Vlad cambió un poco de postura. No era la primera vez que combatían como trío y ese esfuerzo siempre había tenido un costo. Radu tenía apenas once años y cuerpo más de niño que de muchacho. Su belleza producía en los demás tanto deseo como envidia. En una pelea tratarían de estropeársela. Vlad e Ion, al defenderlo, terminaban con frecuencia resultando vulnerables. Pero al mismo tiempo estaba orgulloso de tener allí a su hermano, los Draculesti unidos.

—Está bien, hermano, muéstranos lo que has aprendido.

Vlad esperó. Los hermanos Mardic arrastraron los pies. Era evidente que no tenían ningún plan, que ni siquiera se les había ocurrido que podrían necesitarlo.
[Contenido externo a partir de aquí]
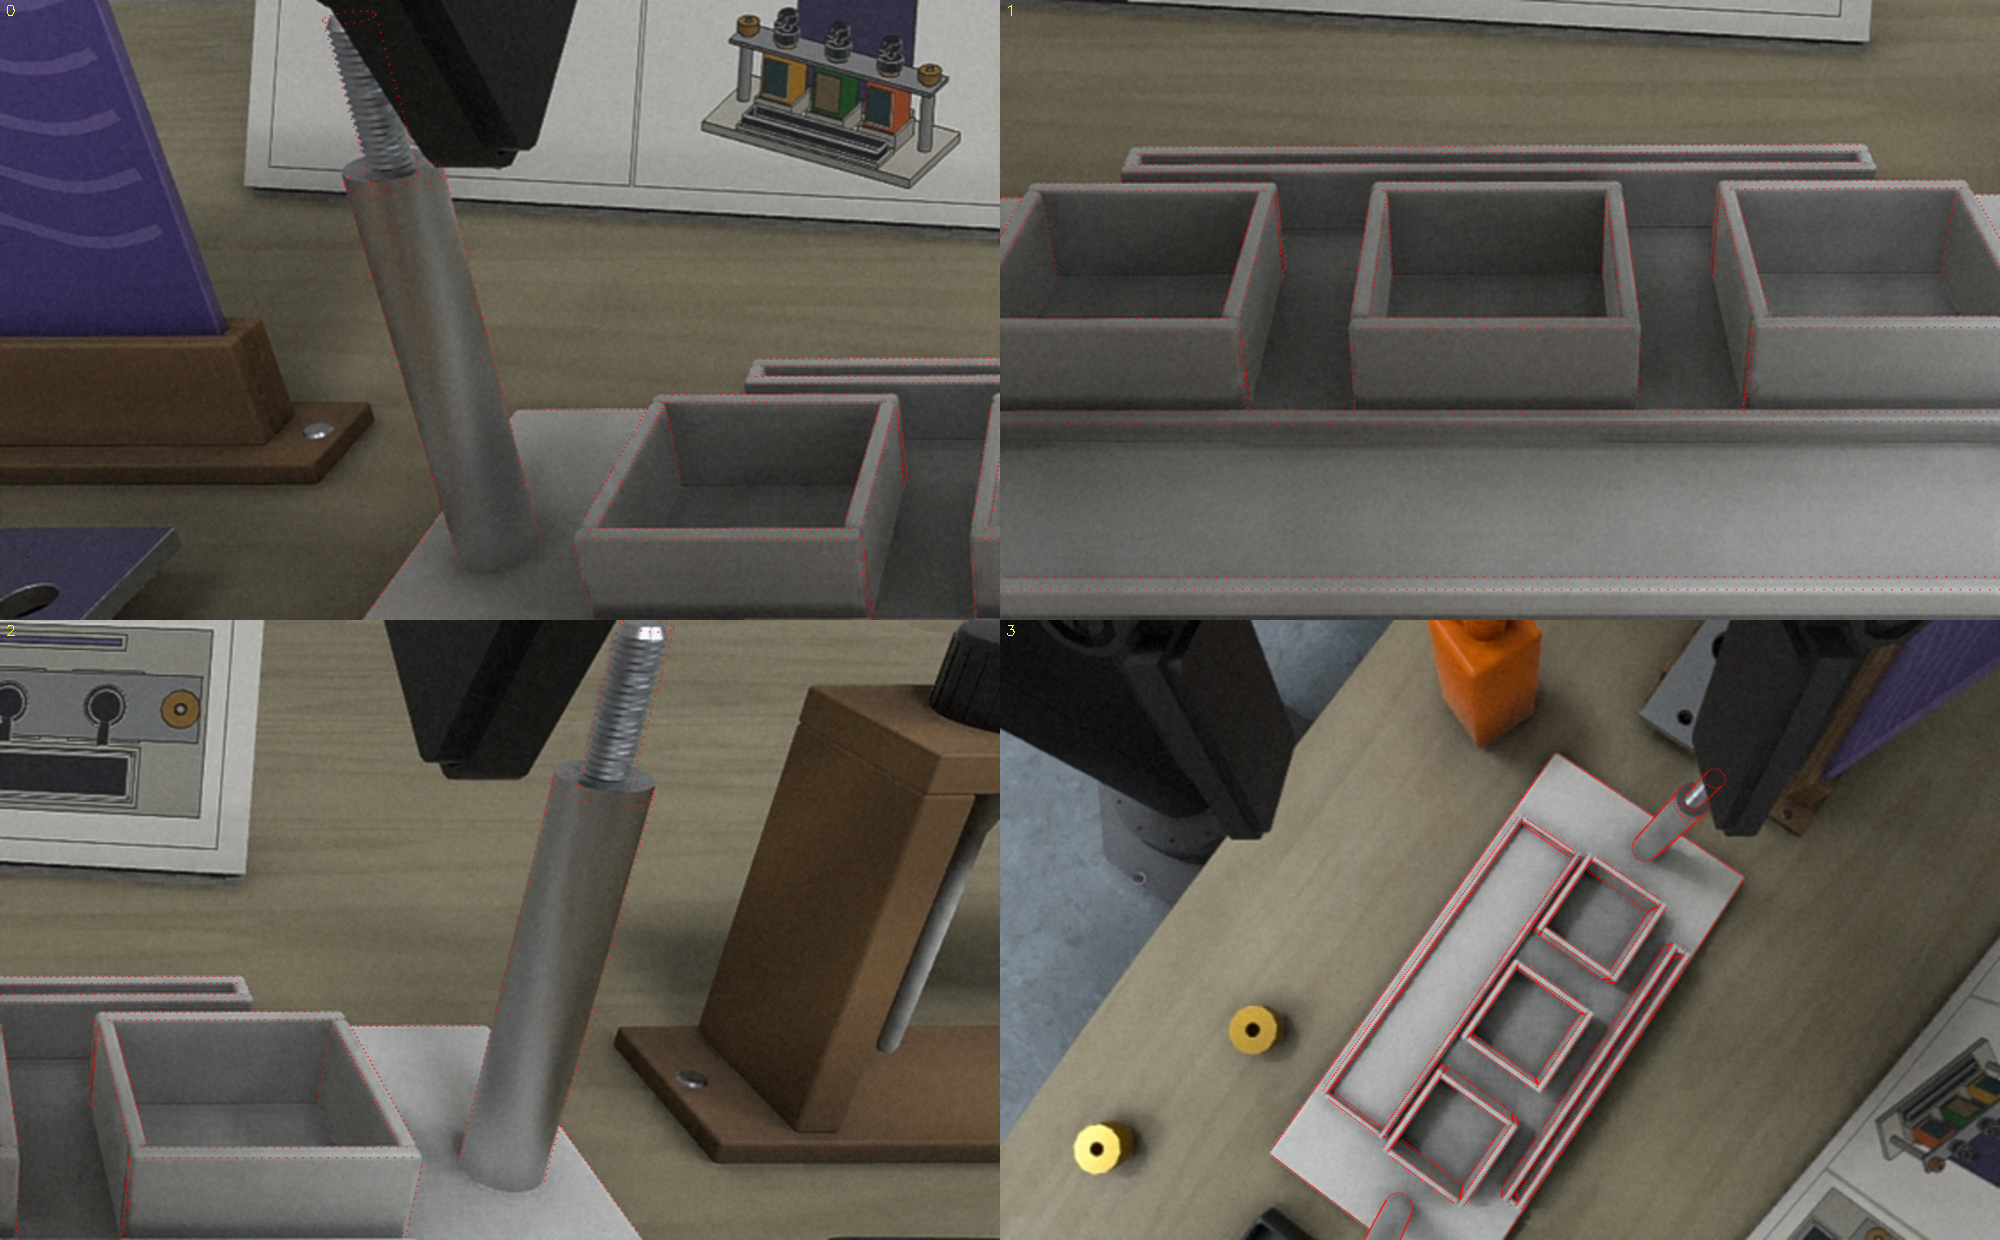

Los ocho jóvenes se miraron mutuamente. Entonces todos tomaron consciencia del ruido que había ido aumentando desde hacía un rato, la vibración debajo de los pies. Se iba acercando sin pausa. Los dos grupos dieron simultáneamente dos pasos atrás, poniéndose a salvo del repentino ataque. Entonces se volvieron para mirar.

Delante de ellos estaba el parque ecuestre por el que avanzaba una nube de polvo poblada de formas en movimiento, de la que brotaba un griterío. Todos querían apartarse de su camino, de ese torbellino con forma de cono que sólo se espesó cuando los caballos que lo producían fueron frenados de repente y levantaron las patas delanteras. El polvo mezclado con escombros golpeó al grupo de muchachos cegándolos, asfixiándolos y haciéndoles saltar las lágrimas. Entonces la nube empezó a posarse y vieron a quienes iban en el remolino.

Jinetes, por supuesto. Uno en especial mantuvo las patas delanteras del magnífico caballo árabe blanco en el aire mucho más tiempo que los demás.

—Mehmet —dijo Vlad con un jadeo, atragantándose con el nombre, con el polvo.